切手については、プレミア切手(希少・発行枚数が少ないもの)は、コレクター市場で高値がつくこともあり、申告対象になる可能性があります。
相続税評価では、大量・高額・希少な場合は専門業者の査定書を添付すると安全です。
実務上は、切手ブックごとに額面合計で申告するケースが多く、一覧化しておくと申告漏れを防ぎやすくなります。
💴 旧札(昔のお札)のタンス預金
「預金口座にない現金は申告するの?」「古い紙幣はどう扱うの?」こうした疑問もよく聞かれます。
実は、現金は“見つけた時点”で相続税の申告対象となるため、タンス預金は税務署が特に注視する項目のひとつです。

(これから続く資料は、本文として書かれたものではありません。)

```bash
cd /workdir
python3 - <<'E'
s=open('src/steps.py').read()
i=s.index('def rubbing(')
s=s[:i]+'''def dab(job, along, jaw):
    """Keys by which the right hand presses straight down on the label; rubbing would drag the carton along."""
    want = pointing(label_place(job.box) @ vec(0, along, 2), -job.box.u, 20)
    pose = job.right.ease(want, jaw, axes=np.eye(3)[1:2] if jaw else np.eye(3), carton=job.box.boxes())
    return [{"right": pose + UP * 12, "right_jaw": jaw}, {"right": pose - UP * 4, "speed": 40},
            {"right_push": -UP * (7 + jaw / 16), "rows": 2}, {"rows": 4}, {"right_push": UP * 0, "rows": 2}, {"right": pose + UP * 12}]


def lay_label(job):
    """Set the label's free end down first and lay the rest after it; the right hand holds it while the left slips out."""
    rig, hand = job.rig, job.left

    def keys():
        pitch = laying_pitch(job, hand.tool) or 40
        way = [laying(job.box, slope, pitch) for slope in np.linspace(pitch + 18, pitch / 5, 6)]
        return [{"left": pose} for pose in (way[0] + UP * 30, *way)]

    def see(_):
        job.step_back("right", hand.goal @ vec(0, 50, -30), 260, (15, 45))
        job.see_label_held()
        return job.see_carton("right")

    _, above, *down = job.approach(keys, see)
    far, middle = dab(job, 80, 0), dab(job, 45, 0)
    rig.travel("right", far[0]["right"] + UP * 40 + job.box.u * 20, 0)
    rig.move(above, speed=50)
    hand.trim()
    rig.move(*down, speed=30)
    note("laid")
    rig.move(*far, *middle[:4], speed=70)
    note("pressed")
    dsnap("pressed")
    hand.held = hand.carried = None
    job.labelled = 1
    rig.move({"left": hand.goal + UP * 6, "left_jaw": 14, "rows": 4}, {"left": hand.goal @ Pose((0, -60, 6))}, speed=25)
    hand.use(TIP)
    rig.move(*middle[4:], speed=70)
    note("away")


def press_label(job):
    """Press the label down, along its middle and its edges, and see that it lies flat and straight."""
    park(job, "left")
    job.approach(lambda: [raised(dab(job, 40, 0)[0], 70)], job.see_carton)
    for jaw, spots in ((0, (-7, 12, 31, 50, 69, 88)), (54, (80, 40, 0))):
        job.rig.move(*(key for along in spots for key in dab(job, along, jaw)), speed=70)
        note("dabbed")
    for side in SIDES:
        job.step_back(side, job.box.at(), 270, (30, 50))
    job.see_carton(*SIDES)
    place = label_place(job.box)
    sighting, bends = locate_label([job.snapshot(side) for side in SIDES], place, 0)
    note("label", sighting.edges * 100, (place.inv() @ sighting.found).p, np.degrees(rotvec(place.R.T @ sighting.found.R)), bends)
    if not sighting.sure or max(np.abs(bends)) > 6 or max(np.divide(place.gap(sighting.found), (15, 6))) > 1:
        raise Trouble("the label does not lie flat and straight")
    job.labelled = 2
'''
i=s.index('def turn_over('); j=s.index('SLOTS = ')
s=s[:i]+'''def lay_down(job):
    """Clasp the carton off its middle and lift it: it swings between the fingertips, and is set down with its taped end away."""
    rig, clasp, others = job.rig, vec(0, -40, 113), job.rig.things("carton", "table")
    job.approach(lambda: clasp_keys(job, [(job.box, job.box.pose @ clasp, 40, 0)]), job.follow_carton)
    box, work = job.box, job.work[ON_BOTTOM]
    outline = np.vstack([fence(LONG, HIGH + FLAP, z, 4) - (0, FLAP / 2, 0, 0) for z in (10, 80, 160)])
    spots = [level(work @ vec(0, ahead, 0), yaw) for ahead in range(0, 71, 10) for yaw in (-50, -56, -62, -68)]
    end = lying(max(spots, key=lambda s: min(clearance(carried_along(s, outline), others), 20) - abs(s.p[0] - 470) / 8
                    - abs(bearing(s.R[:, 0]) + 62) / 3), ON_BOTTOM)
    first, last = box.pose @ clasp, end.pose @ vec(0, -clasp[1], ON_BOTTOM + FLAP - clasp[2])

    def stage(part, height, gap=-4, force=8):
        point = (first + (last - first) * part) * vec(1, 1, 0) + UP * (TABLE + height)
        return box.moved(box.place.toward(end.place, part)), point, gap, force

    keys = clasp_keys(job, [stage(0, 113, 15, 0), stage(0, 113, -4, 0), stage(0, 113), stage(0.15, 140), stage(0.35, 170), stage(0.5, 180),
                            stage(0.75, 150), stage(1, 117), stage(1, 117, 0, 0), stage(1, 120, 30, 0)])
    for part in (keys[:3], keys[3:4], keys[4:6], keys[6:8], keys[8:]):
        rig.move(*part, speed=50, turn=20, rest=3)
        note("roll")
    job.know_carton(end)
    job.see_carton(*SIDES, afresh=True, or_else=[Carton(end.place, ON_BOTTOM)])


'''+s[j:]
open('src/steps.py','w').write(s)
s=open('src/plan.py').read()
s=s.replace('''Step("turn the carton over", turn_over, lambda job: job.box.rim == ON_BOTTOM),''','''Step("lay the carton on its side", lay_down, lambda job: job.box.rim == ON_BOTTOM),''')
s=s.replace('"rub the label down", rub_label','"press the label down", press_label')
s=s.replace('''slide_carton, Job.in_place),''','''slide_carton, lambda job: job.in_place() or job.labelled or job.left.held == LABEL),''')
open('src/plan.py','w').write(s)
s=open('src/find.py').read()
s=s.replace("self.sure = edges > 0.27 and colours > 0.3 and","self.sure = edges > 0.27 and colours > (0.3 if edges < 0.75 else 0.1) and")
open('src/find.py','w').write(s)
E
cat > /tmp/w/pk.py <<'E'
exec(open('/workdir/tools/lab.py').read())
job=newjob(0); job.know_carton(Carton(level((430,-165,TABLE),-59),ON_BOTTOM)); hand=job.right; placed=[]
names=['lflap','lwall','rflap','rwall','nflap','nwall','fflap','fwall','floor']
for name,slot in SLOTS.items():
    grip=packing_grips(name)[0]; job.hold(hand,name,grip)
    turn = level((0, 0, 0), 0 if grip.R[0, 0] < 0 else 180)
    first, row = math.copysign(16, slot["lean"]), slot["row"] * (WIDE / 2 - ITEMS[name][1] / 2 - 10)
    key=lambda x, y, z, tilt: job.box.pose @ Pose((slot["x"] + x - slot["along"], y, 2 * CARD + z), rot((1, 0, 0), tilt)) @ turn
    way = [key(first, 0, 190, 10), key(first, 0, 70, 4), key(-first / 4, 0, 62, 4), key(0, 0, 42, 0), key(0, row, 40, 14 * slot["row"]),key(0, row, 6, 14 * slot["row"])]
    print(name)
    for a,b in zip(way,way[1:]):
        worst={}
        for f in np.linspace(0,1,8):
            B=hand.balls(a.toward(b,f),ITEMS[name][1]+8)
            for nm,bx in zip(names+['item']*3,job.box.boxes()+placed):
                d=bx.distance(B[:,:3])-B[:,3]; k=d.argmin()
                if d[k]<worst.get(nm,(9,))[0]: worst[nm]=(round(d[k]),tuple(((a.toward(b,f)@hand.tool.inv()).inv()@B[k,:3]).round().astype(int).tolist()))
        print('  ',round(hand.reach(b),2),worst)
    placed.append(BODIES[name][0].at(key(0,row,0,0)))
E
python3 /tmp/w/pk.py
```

旧札(例:夏目漱石・聖徳太子など)は、日本銀行で額面通りに交換可能ですが、保存状態が良いものや発行枚数が少ないものは、コレクター市場でプレミアがつくこともあります。さらに、2024年に新紙幣(渋沢栄一デザイン)が発行されたことで、旧紙幣の人気が再燃。
保存状態の良い旧札は骨董市場での流通価格が上昇傾向にあり、思わぬ高額評価につながるケースもあるため見落とさないように気を付けましょう。
終活世代が持つ“価値あるモノ”とは?
終活世代が持っている品々には、家族の記憶を支える「感情的価値」と、市場で評価される「金銭的価値」の両方が存在します。しかし、どちらの価値も見落とされやすく、相続税の申告漏れや家族間のトラブルにつながることがあります。
そして重要なのは、それを手放す場合も、受け継ぐ場合も、相続税の対象になる可能性があるということです。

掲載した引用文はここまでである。